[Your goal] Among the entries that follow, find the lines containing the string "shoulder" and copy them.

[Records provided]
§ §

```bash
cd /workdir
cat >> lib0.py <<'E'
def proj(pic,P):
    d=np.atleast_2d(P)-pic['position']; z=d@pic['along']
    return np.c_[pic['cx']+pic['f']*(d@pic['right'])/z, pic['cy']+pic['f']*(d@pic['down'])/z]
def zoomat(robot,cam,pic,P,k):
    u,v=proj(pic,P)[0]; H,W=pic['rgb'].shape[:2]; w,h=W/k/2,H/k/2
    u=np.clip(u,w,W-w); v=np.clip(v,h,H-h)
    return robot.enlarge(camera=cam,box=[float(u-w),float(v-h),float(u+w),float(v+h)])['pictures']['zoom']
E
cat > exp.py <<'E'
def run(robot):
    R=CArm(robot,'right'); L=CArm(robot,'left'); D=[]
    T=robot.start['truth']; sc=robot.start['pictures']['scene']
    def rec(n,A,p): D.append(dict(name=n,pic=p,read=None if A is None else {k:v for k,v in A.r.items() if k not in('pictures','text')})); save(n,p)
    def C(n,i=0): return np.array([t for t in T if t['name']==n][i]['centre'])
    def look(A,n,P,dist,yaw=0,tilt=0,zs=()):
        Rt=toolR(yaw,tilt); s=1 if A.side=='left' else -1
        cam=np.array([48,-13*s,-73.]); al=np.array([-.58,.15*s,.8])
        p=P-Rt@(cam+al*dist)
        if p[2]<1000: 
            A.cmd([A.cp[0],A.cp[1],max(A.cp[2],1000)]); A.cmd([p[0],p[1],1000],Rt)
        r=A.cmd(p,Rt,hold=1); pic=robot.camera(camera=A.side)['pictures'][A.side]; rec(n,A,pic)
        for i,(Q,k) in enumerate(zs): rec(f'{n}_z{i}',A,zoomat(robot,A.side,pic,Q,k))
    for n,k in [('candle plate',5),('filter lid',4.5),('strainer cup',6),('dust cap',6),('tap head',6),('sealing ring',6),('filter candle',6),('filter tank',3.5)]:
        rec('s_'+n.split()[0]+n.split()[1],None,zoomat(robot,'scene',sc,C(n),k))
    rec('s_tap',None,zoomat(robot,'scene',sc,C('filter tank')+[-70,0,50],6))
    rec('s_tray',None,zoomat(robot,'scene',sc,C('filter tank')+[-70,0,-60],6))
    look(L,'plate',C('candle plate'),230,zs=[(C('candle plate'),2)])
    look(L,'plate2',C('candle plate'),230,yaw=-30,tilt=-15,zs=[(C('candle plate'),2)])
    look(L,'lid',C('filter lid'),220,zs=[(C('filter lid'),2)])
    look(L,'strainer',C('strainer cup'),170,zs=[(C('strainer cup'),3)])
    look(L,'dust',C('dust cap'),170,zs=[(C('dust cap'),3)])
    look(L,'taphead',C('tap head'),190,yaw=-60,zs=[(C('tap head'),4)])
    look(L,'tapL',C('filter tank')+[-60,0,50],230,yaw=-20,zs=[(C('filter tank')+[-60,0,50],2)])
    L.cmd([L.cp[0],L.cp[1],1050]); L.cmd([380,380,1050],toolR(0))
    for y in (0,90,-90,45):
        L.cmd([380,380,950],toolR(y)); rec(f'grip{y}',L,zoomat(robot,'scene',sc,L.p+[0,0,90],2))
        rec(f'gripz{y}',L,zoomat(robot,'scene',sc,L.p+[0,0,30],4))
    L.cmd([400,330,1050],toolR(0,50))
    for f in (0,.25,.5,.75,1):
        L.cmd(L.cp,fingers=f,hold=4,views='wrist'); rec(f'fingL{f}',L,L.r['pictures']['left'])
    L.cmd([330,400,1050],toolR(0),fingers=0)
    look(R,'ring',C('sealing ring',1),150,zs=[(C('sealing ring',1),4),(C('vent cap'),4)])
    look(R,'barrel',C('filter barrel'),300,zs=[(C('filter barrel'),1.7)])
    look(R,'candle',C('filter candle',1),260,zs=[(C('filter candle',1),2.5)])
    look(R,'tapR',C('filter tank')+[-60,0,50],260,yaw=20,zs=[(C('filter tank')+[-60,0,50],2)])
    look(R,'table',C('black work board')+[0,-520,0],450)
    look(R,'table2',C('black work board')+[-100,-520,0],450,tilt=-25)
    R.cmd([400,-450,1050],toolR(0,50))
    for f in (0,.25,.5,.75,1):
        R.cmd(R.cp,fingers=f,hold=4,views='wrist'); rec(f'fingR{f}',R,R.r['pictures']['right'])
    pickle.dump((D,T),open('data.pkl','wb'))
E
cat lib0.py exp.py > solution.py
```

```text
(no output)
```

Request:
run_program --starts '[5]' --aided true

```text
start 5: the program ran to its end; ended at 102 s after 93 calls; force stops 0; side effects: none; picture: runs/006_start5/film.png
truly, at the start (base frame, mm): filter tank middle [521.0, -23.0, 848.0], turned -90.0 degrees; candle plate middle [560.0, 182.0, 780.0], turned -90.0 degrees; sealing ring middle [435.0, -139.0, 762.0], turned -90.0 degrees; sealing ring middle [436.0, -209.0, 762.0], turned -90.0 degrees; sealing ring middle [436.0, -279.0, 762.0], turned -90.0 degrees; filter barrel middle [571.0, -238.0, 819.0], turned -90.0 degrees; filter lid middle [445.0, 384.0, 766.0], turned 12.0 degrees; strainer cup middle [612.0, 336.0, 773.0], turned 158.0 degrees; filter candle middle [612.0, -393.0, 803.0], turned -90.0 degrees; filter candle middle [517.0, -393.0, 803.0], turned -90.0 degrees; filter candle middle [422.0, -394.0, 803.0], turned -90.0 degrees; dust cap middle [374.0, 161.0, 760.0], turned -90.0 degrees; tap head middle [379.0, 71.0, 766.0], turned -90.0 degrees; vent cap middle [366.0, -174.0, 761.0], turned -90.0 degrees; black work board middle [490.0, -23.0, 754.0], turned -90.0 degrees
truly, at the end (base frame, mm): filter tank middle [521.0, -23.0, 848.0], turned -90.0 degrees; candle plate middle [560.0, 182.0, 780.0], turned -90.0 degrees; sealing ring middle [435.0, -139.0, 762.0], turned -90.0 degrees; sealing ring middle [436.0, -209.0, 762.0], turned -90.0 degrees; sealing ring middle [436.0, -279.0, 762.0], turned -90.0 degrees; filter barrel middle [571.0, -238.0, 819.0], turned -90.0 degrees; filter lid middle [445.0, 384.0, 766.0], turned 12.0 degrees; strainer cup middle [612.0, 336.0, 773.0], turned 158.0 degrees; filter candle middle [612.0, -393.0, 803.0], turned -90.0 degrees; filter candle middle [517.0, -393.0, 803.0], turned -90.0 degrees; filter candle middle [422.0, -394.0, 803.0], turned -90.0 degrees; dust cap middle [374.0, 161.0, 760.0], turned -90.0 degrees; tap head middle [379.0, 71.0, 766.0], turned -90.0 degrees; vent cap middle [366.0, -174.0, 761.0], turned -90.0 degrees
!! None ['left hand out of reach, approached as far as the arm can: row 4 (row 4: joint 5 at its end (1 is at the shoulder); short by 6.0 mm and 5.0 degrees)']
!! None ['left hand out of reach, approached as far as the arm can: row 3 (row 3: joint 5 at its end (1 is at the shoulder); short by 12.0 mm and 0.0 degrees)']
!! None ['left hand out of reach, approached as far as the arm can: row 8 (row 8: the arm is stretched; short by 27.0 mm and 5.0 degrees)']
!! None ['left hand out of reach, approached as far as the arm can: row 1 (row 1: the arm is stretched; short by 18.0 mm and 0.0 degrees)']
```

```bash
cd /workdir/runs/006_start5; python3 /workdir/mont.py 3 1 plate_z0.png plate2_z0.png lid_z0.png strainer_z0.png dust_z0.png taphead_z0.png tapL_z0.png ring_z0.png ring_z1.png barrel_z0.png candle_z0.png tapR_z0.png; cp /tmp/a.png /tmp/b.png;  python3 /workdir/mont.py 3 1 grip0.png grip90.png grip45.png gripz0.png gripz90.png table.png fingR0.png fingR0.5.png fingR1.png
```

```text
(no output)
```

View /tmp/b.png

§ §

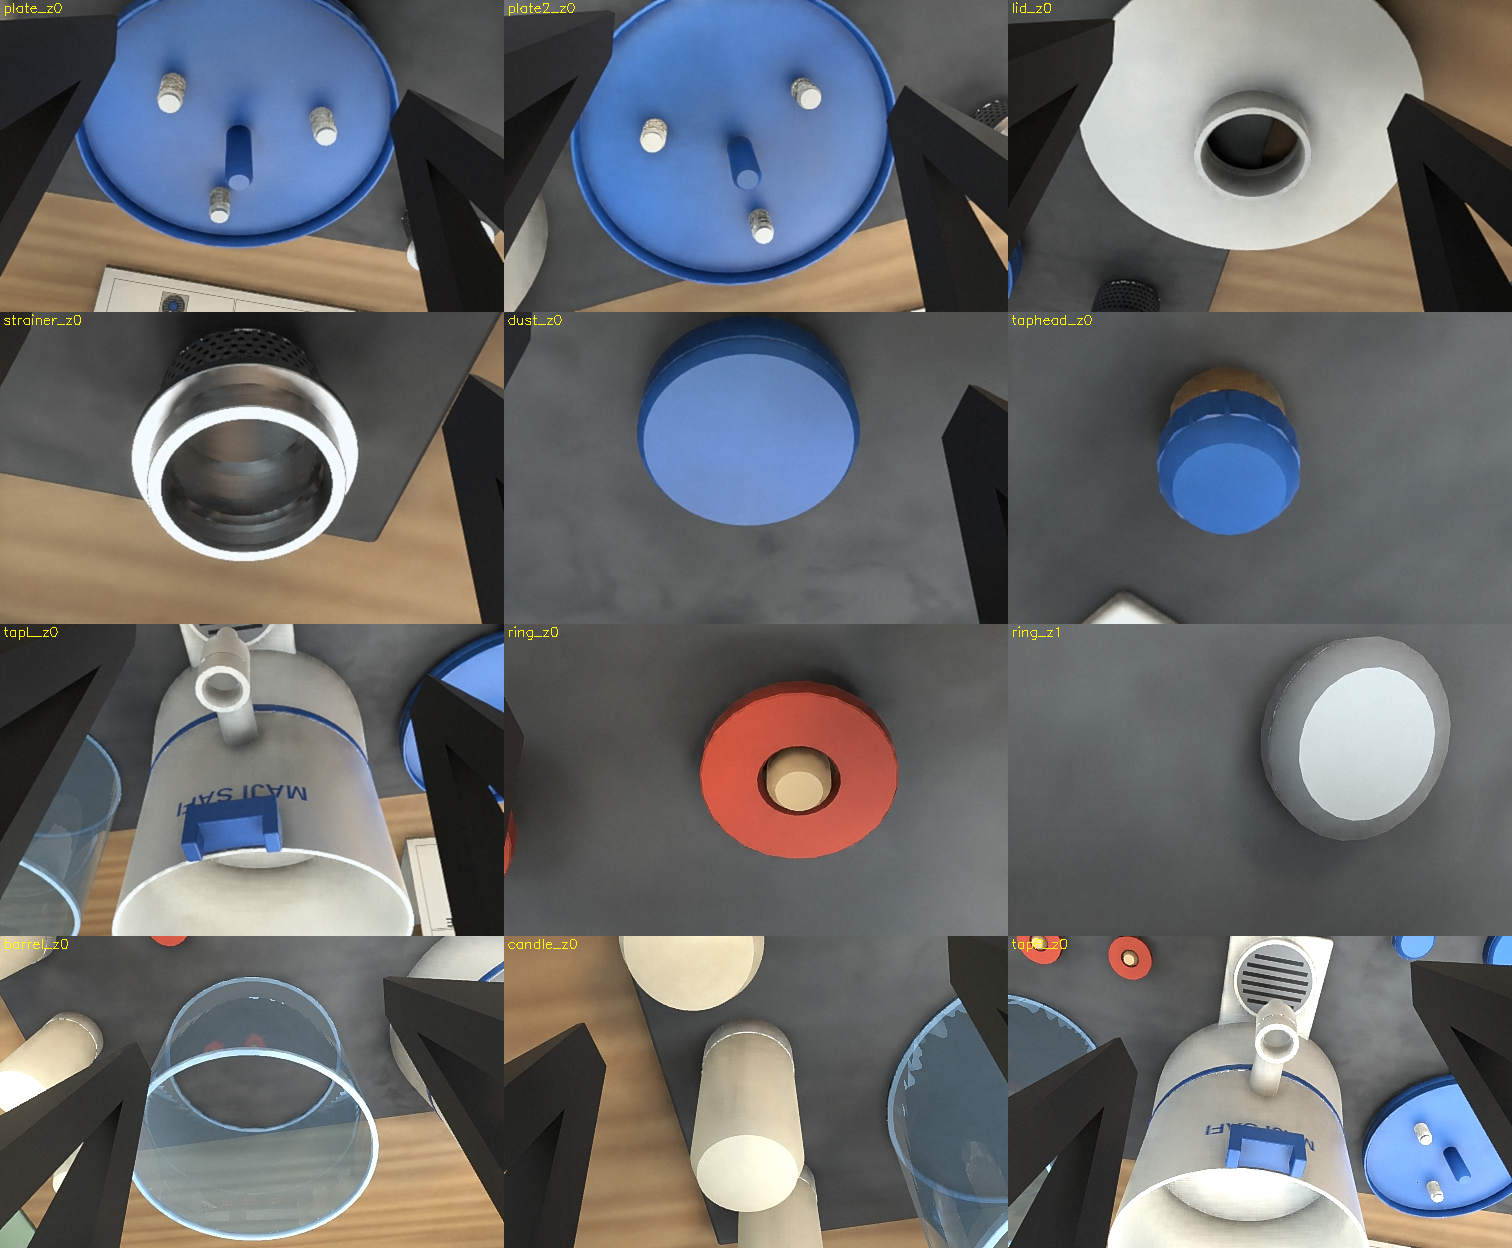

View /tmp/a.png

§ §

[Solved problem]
!! None ['left hand out of reach, approached as far as the arm can: row 4 (row 4: joint 5 at its end (1 is at the shoulder); short by 6.0 mm and 5.0 degrees)']
!! None ['left hand out of reach, approached as far as the arm can: row 3 (row 3: joint 5 at its end (1 is at the shoulder); short by 12.0 mm and 0.0 degrees)']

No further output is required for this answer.